Emera: no, we won’t reduce our guaranteed profit

December 8, 2020 By Jennifer Henderson 4 Comments

The Nova Scotia Power /Emera headquarters building on Water Street.

The power company Emera has rejected a request from the Utility and Review Board (UARB) to voluntarily lower its profit margin in order to provide broad relief to ratepayers.

Saying in effect that its guaranteed profit margin is sacrosanct, Emera is instead making a donation to the Salvation Army to help the neediest ratepayers pay for heating costs through the winter.

Emera is the parent company of both Nova Scotia Power (NSP) and Nova Scotia Power Maritime Link (NSPML). NSPML is the company created to bring power from the Muskrat Falls hydroelectric generating station to NSP via a subsea cable called the Maritime Link, which connects Newfoundland and Nova Scotia. Once the power was to arrive in Nova Scotia, NSP would then sell electricity to homes and businesses in this province.

The expected hydro power from Muskrat Falls was the primary vehicle for Nova Scotia to meet its short-term goals for increasing the amount of renewable energy used and for reducing greenhouse gas emissions.

It also meant long-term price stability for ratepayers, with a fixed 35-year contract for relatively inexpensive hydro power over the long haul. For that reason, Nova Scotia Power ratepayers paid the construction costs of the Maritime Link.

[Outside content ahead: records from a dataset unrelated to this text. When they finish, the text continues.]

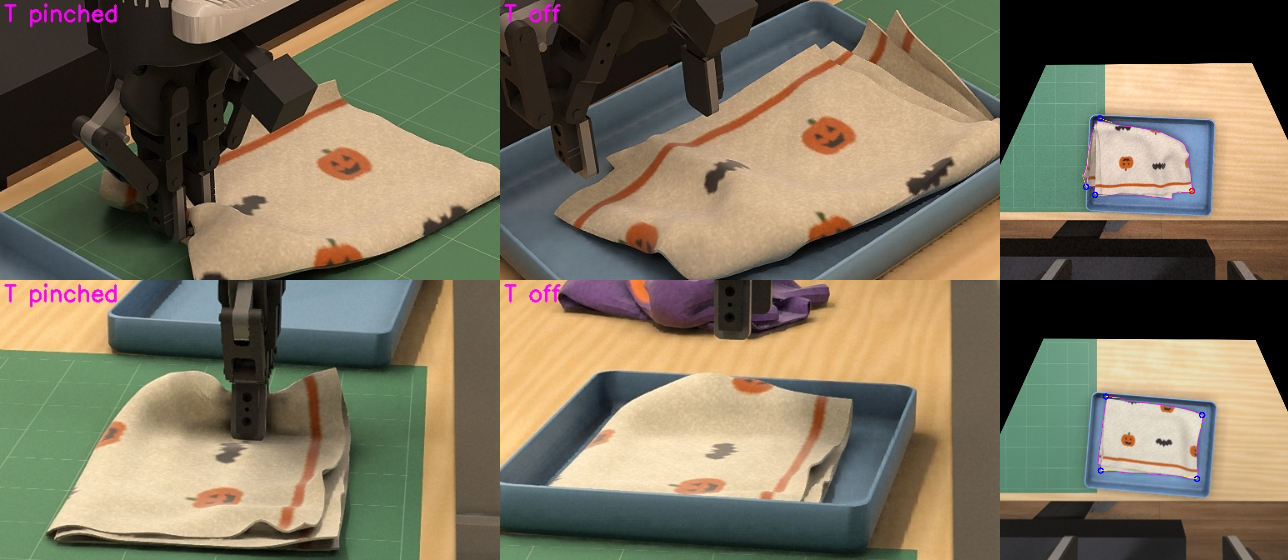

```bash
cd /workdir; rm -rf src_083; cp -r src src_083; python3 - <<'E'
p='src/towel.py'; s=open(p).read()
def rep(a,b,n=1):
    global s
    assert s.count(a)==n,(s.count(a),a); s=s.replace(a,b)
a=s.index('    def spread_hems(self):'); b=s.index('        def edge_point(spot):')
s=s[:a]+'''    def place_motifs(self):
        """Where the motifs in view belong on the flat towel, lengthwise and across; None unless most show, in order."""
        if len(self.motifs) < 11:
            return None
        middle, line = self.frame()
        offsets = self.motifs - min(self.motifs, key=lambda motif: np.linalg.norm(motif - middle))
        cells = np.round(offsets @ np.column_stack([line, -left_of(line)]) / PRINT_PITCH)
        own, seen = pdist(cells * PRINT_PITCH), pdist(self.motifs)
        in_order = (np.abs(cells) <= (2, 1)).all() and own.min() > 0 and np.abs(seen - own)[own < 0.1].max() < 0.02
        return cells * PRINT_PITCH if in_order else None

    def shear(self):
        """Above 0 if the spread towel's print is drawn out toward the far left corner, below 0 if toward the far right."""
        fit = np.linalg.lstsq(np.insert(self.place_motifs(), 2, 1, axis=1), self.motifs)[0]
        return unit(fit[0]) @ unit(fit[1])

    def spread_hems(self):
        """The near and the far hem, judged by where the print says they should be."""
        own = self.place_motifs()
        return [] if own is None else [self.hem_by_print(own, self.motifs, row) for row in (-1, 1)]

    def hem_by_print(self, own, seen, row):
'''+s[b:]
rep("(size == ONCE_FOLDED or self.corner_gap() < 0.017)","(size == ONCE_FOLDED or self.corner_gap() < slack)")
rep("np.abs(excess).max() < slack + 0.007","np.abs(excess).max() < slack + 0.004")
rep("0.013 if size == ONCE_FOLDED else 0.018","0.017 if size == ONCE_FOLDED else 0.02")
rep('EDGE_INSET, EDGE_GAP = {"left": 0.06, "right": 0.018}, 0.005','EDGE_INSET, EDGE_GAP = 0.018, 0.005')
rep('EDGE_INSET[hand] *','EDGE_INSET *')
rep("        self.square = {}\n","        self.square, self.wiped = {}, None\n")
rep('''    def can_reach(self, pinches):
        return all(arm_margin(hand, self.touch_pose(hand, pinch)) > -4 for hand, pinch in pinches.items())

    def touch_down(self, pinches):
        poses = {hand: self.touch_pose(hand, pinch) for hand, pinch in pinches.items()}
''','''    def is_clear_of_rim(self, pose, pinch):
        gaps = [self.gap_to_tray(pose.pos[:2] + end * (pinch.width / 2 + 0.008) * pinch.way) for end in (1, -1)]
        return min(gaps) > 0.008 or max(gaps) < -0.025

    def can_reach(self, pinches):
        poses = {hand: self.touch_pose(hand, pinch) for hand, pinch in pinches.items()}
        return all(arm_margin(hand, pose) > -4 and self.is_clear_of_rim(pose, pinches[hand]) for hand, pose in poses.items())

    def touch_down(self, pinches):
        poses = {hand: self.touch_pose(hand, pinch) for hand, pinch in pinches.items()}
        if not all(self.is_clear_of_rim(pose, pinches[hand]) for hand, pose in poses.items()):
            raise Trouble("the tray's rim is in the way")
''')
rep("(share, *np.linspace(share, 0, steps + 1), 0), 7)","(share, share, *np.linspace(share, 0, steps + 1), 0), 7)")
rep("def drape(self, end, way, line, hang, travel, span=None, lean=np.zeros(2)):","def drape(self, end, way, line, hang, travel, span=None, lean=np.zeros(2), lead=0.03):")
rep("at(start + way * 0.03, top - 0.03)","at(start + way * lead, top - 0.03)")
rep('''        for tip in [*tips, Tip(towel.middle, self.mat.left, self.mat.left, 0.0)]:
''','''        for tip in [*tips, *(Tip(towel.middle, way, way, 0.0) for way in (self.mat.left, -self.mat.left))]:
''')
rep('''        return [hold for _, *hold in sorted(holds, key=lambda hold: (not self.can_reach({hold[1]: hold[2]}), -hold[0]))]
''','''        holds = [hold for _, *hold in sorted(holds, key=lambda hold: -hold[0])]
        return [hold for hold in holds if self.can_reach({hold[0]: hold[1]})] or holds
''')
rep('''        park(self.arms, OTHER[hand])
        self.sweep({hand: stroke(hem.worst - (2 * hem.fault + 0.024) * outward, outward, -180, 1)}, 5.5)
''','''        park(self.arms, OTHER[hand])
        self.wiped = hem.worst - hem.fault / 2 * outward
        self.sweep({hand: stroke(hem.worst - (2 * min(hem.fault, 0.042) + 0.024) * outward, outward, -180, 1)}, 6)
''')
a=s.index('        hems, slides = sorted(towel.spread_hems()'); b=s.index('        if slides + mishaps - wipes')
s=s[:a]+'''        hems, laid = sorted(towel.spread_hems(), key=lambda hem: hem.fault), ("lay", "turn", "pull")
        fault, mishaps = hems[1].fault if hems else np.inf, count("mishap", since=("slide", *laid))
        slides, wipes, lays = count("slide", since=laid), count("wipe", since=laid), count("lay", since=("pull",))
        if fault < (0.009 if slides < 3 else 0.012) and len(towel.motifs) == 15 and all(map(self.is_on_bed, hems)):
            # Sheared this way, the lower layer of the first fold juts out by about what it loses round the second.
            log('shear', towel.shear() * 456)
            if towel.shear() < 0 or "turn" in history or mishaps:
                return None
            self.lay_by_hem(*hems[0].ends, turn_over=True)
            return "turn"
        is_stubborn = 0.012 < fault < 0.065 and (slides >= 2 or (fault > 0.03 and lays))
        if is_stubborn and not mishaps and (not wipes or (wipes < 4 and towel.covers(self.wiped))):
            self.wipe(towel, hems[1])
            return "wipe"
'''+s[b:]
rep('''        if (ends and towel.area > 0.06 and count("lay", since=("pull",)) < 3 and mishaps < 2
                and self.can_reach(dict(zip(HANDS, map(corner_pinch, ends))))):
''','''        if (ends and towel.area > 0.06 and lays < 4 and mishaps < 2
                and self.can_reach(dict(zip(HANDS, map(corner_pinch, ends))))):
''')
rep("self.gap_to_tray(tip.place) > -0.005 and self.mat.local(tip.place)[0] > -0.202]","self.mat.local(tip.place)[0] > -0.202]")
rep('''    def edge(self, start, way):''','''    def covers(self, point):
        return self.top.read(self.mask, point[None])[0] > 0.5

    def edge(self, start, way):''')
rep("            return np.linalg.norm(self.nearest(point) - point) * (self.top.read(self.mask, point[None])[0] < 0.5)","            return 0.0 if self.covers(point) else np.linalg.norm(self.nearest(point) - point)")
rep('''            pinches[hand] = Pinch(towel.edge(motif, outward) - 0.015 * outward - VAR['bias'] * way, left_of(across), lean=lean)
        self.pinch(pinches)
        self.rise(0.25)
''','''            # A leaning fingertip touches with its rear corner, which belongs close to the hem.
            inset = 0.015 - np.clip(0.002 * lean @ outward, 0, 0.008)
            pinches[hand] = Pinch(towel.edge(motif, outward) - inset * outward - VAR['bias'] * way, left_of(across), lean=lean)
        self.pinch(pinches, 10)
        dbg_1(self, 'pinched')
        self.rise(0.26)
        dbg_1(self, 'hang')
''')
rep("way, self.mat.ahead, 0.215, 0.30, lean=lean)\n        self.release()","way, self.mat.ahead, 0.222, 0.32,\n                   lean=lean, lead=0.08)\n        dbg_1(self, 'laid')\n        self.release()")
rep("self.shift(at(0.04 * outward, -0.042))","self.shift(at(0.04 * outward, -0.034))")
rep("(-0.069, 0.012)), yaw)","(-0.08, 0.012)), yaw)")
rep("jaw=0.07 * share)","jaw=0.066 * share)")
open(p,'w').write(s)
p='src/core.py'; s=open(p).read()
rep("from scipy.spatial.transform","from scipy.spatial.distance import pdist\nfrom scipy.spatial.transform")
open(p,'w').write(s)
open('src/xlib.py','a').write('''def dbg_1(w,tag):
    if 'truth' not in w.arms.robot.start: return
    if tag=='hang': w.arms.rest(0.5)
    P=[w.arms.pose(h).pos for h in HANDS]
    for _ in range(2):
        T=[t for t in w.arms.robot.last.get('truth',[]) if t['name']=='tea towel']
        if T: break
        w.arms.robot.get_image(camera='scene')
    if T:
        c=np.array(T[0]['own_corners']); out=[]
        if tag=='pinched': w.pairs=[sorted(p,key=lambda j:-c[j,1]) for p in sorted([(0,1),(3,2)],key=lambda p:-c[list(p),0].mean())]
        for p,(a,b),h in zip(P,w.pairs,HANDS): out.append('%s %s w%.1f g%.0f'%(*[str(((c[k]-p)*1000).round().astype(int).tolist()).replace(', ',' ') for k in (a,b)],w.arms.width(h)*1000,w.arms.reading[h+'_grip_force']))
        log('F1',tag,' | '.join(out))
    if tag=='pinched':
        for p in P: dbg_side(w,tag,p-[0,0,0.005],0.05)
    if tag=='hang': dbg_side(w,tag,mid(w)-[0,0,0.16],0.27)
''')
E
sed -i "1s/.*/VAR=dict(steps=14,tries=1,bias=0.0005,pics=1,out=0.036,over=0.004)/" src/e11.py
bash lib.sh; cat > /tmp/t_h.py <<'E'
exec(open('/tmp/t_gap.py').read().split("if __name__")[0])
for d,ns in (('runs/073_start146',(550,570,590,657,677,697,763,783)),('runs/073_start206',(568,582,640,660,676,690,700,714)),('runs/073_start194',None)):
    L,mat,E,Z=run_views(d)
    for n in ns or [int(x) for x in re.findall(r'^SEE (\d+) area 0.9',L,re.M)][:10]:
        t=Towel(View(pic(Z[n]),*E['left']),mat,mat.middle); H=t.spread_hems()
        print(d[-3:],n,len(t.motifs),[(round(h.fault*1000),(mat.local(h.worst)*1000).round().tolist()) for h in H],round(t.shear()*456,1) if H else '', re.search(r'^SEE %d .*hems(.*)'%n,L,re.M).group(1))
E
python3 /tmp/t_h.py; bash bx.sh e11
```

Problem is, while the Maritime Link is complete and carrying small amounts of power generated elsewhere, the Muskrat Falls project is behind schedule, and Nova Scotia ratepayers are paying for replacement power at costs still to be determined by a fuel audit.

Exactly this situation was envisioned back in 2017 (a year before the Maritime Link came into service), when the UARB set an allowable “Return on Earnings” (ROE) — the profit margin for NSPML —  between 8.75 and 9.25%. The Consumer Advocate argued, and the UARB acknowledged, this profit margin was based on submissions by NSPML that even if energy from Muskrat Falls (the so-called Nova Scotia block) was delayed (my bolding) that ratepayers here would still reap the benefits from additional energy sales carried by the cable. The profit rate was subsequently set at the midpoint, 9%.

The issue now, however, is that those additional energy sales have not materialized, at least not to the degree predicted in 2017. That is: Nova Scotia Power ratepayers aren’t seeing the promised benefits of cheap Muskrat Falls power, but NSPML is still getting a 9% guaranteed profit for operating the Maritime Link.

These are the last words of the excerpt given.